In his first comments on the arrest warrants, Gungyuz Mamedov, Former First Deputy Prosecutor General of Ukraine and Head of the ‘War Department’, pointed out that the threshold of proof in cases involving crimes against humanity or genocide is significantly higher.  This does not preclude such proof being presented in future, and many human rights lawyers and activists see genocidal policies, as per the Convention, in Russia’s forced deportation of Ukrainian children, in the efforts underway to turn such children into ‘Russians’ and in the fact that it is holding children, who have families, in children’s camps, etc. in Russia or occupied Crimea and attempting to brainwash them.  In a report published in February 2023, the Yale Humanitarian Research Laboratory said it believed that at least six thousand Ukrainian children were either held at or had attended Russian ‘re-education’ camps. 

According to official figures in Ukraine, at least 16,226 children have been deported from Ukraine, although the figure may be much higher.  Although mass deportations may have been from children’s homes or orphanages, there have been many cases where children who have living parents or relatives were deported.  Yevhen Mezhevyi was taken prisoner by the Russians and subjected to so-called ‘filtration’ while his three children were taken to Russia.  It was only thanks to his son’s fast-thinking and help from NGOs that he was able to rescue his children before they were ‘put up for adoption’ (details here).

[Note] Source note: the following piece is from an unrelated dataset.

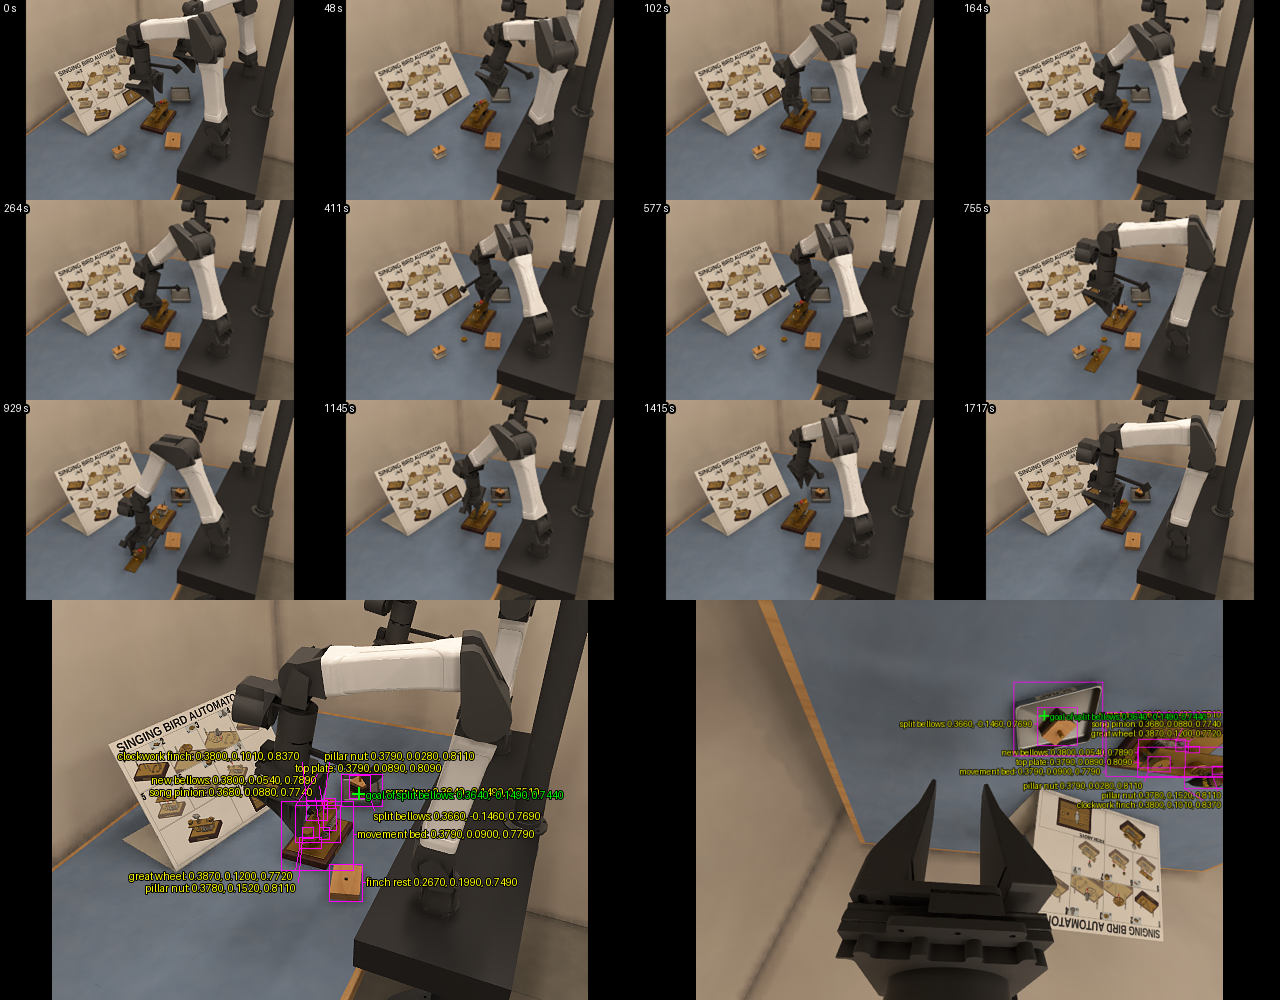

Mamedov points out that the ICC’s decision is not only extremely important, but also swift, given that the investigation was only initiated on 3 March 2022. That, and the fact that ICC had issued warrants against high-ranking individuals, is a powerful signal and “gives certain grounds for optimism”.

One problem, however, it that the decision concerns only crimes committed since Russia’s full-scale invasion.  Russia began forcibly taking children from Donbas back in the summer of 2014, with at least three cases, involving groups of children, having been before the European Court of Human Rights since 2014.   Graty points out also that a Russian organization, that became state-funded in November 2014, openly claimed to have “evacuated” over 600 Ukrainian children from Donbas between 2014-2016.  In December 2016, the organization’s founder Elizaveta Glinka received a state award from Putin for so-called “outstanding achievements in the field of human rights activities.”  In occupied Crimea, Mamedov notes, there were over 4,300 children without parental care or orphans, who should also be viewed as victims of the same forced ‘russification’, adoption into Russian families or deportation.

This is hopefully only the first of many arrest warrants, which may not lead to Putin or others facing trial in the near future, but do send the message that, as ICC President Hofmańsk put it, “war crimes have consequences”.  Among the other consequences should surely be serious moves to remove Russia’s permanent membership and power of veto at the United Nations.